Monday, June 6, 2011

Kristof's Inane Fear-Mongering

NYT "sage" Nicolas Kristof foresees a failed state future should America balk at Obama spendaholism:
With Tea Party conservatives and many Republicans balking at raising the debt ceiling, let me offer them an example of a nation that lives up to their ideals.       
It has among the lowest tax burdens of any major country: fewer than 2 percent of the people pay any taxes. Government is limited, so that burdensome regulations never kill jobs.       
This society embraces traditional religious values and a conservative sensibility. Nobody minds school prayer, same-sex marriage isn’t imaginable, and criminals are never coddled.       
The budget priority is a strong military, the nation’s most respected institution. When generals decide on a policy for, say, Afghanistan, politicians defer to them. Citizens are deeply patriotic, and nobody burns flags.       
So what is this Republican Eden, this Utopia? Why, it’s Pakistan.       
Now obviously Sarah Palin and John Boehner don’t intend to turn Washington into Islamabad-on-the-Potomac. And they are right that long-term budget issues do need to be addressed. But when many Republicans insist on “starving the beast” of government, cutting taxes, regulations and social services — slashing everything but the military — well, those are steps toward Pakistan...
Yeah, reign in government spending and the U.S. and Pakistan are dead ringers, right?

Oh, except for the little matter of Islam, I mean.

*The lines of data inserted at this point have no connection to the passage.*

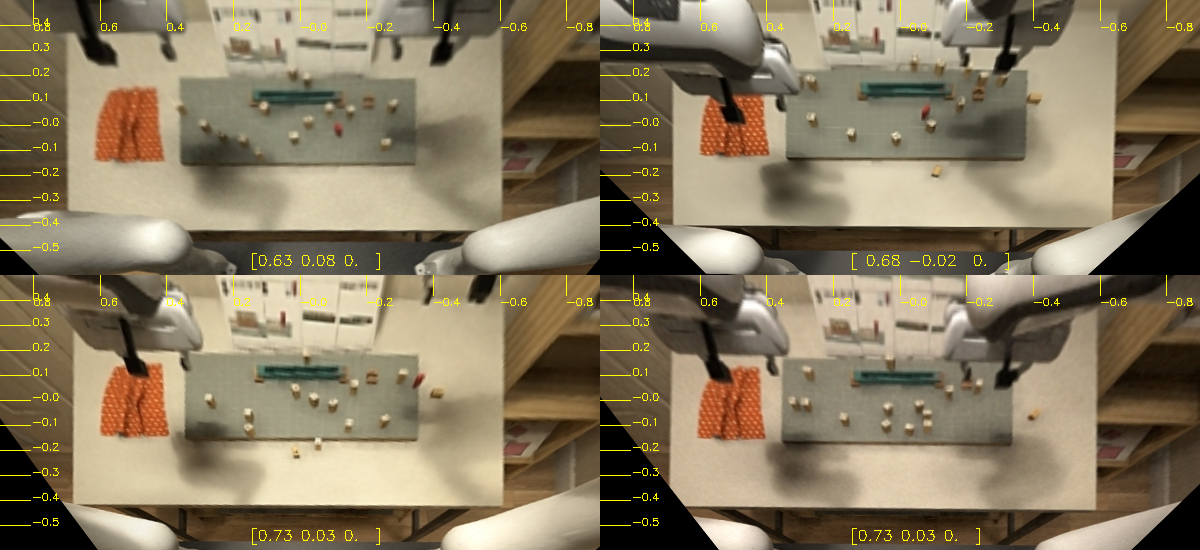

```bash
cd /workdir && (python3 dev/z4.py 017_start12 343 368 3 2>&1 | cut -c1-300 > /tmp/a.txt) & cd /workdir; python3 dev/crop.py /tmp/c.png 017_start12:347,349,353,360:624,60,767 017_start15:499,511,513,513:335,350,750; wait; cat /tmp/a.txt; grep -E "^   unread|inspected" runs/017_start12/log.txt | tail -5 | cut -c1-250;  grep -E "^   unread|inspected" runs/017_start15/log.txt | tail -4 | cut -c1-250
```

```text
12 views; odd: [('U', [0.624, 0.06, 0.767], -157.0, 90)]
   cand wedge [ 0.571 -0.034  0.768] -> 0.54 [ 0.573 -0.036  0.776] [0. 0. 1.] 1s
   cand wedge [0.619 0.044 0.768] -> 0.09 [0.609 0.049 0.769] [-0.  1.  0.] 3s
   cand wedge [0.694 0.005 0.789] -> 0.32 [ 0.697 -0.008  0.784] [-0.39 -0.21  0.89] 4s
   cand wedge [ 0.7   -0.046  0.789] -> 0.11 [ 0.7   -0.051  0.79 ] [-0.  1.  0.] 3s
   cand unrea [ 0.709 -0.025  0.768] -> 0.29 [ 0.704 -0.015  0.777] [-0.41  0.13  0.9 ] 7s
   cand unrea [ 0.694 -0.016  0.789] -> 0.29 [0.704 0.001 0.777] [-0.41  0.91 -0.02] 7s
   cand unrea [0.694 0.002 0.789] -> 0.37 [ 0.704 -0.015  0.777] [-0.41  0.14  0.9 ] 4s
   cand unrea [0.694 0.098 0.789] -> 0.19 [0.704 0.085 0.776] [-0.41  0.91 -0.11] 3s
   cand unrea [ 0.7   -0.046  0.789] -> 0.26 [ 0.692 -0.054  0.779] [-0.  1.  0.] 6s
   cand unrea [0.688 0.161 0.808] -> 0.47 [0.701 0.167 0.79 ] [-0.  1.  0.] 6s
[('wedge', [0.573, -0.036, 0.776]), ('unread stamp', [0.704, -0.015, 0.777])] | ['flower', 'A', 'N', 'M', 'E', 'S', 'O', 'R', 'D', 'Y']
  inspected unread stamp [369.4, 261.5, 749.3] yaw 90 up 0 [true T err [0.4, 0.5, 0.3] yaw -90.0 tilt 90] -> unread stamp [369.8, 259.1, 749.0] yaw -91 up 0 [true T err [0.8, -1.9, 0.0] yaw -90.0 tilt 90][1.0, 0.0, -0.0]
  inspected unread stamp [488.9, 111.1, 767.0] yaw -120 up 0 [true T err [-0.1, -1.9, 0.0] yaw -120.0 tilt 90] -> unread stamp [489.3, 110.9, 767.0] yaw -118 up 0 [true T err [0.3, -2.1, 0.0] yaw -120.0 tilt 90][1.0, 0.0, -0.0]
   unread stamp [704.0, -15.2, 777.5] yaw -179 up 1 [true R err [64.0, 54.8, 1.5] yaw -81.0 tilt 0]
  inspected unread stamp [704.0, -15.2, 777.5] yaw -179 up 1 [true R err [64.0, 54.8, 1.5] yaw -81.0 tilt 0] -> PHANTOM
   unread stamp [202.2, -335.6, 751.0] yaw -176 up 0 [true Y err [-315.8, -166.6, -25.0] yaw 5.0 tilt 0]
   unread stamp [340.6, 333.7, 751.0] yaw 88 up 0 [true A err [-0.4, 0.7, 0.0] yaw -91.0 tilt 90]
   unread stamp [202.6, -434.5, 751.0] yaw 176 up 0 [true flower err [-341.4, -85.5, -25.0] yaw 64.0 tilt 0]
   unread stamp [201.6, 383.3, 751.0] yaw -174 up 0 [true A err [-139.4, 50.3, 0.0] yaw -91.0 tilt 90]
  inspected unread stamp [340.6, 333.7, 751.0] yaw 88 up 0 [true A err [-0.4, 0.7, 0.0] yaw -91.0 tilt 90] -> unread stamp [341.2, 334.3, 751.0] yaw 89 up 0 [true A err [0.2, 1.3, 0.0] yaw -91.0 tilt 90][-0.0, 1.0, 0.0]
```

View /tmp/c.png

A paragraph or so later, Kristof concedes that his fear-mongering re Pakistan is, well, just that, but raises an even scarier spectre--heartless Republicans with scissors:
The United States is, of course, in no danger of actually becoming Pakistan, any more than we’re going to become Sweden at the other extreme. But as America has become more unequal, as we cut off government lifelines to the neediest Americans, as half of states plan to cut spending on higher education this year, let’s be clear about our direction — and about the turnaround that a Republican budget victory would represent.       
In fact, Kristof has it backwards. Failed state status looms if the U.S. doesn't slash government spending and get a handle on its meteoric debt.